Every parent of toddlers or young children knows that a visit to the swimming pool is often no longer a pleasurable experience.

Gone are the days of popping on a swimming cossie and breast stroking your worries away (a phrase with multiple meanings but in this instance, I mean swimming lengths).

Nope. These days, visits to the swimming pool are a couple of hours of mild torture.

Twice a week I take my kids to swimming lessons, which is book end-ed with tears and tantrums. Not all of them from me.

It’s important to me my kids learn to swim. I couldn’t swim until I was about 10, and even now I’m not the most confident in the water. I remind myself of this importance every time I pack the sodding swimming bag, which is so big it looks like I’m fleeing the country.

Instead of a swimming costume and some toiletries, I now have to take multiple items of swimming attire (I don’t want to wear THAT one!), floats, noodles (not super), those Zogg stick things that sink to the bottom and wee on you when you lift them out, weighted hoops, a variety of goggles and all the bloody towels at my disposal.

Why lots of towels I hear you ask? Well, it’s so I can wrap my children up like a soggy fajita after swimming on account of every changing room being −10°C and having sporadic wind machines dotted on the ceiling and walls. Why are they so sodding cold? Wet people need warmth – not air con!

I suspect I am particularly sensitive on account of some trauma I’ve experienced whilst swimming with kids. There is the usual ‘heart in mouth’ feeling I get every time one of them shouts CANNON BALL while bombing into the pool, full of confidence and no longer in armbands (gulp).

But that’s not the trauma I’m referring to here. It’s the times when my son shat in the learner pool and closed the whole thing down. Yes, that’s right, TIMES. Not just once.

My beloved Sonny has form for cranking one out mid-swim. NOTHING fills you with dread more than seeing the little brown nuggets of shame floating on the surface of the water. NOTHING.

On the multiple occasions it’s happened, I’ve shamefully headed over to the 17 yr old lifeguard, confessed to the sin and watched as she or he sighs, shouts for everyone to get out and then gets ‘the net.’

It’s like the scene from Jaws where everyone bolts from the water, petrified of the predator that’s coming from them. I’m not sure if you’ve ever seen poo in water, but it spreads like wildfire. You’re powerless to stop it.

Luckily, now Sonny is 5 and a bit, he’s stopped crapping in water (she says with fingers crossed). So naturally, I assumed that swimming pool trauma and embarrassment were a thing of the past. Until a couple of weeks ago, when I took Bessie for her lesson on a quiet Tuesday afternoon.

All seemed well. Bessie was happy to play and even curbed her bombing for a bit, giving me chance to breathe. She went off to her lesson, waved me goodbye, and I left the learner pool and entered the ‘big pool,’ to swim some lengths.

I always chose the slow lane, as I don’t like the pressure of the medium or fast lanes.

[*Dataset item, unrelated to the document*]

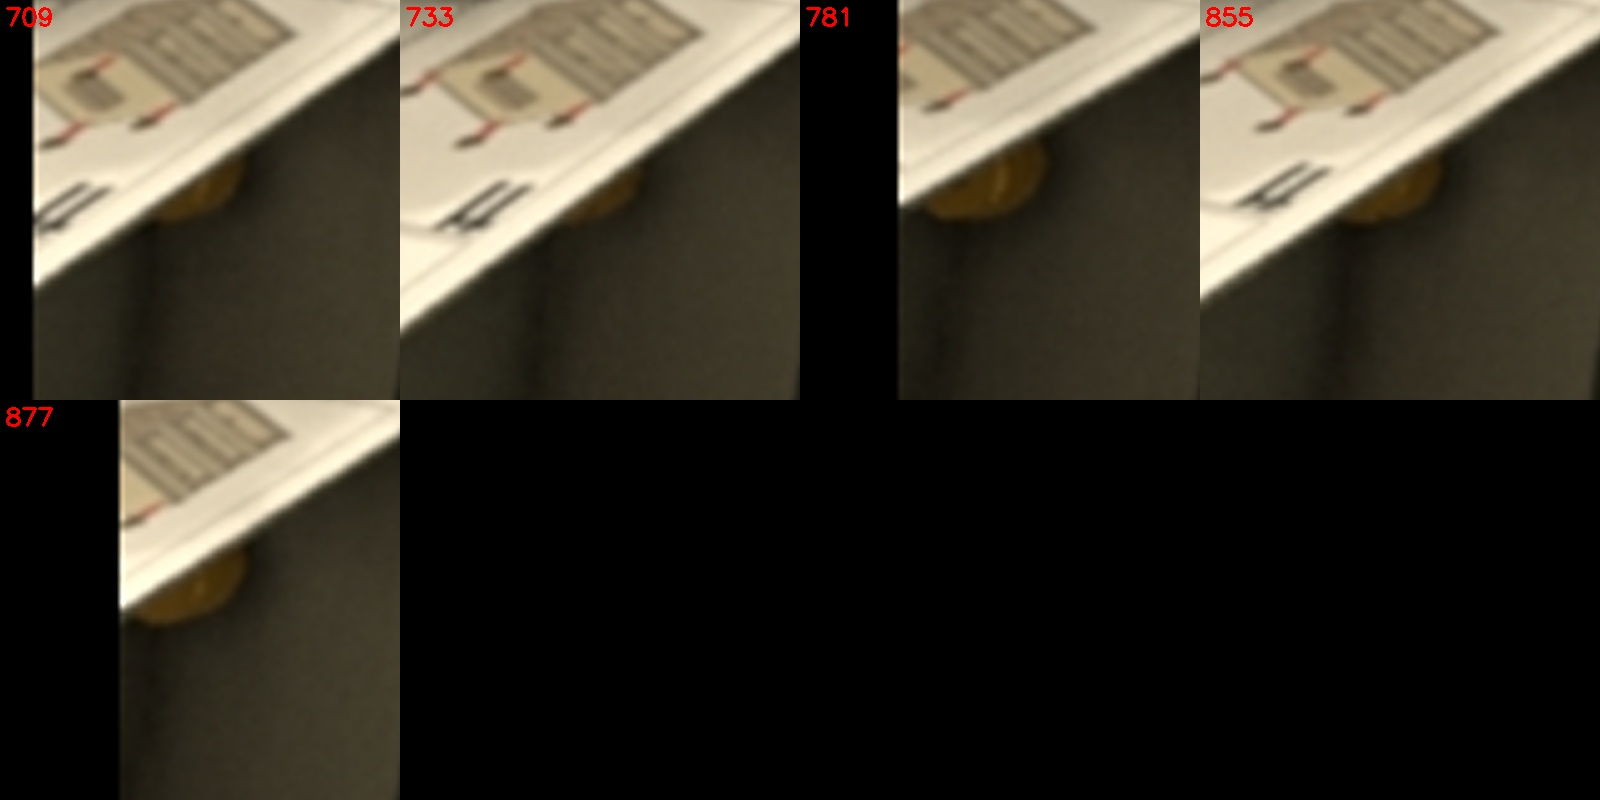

It took me a little while to enter the pool, as I have to look at the sign and then trace it with my fingers on the lane to figure out if you’re supposed to swim clockwise or anti-clockwise. When there was a suitable gap, I smiled at the lifeguard and hopped in.

As I swam past the lifeguard I saw him looking at me with a disturbed look on his face. Oh, that’s funny, I thought. Maybe he remembers me from the various shit gates of yesteryear. Although he looked about 12, and so I then wondered if he had even worked there for that long, or if he had the mental capacity to remember faces he didn’t see on Snapchat.

It can’t be that, I decided, and swam on, trying to put it to the back of my mind.

There was a few of us in the slow lane, including a couple of men, and after a few lengths, I noticed they looked at me with an odd look too. What’s going on? Did I have mascara down my face? For once I’d removed my make up before I got in so it couldn’t be that. Unperturbed, I swam on.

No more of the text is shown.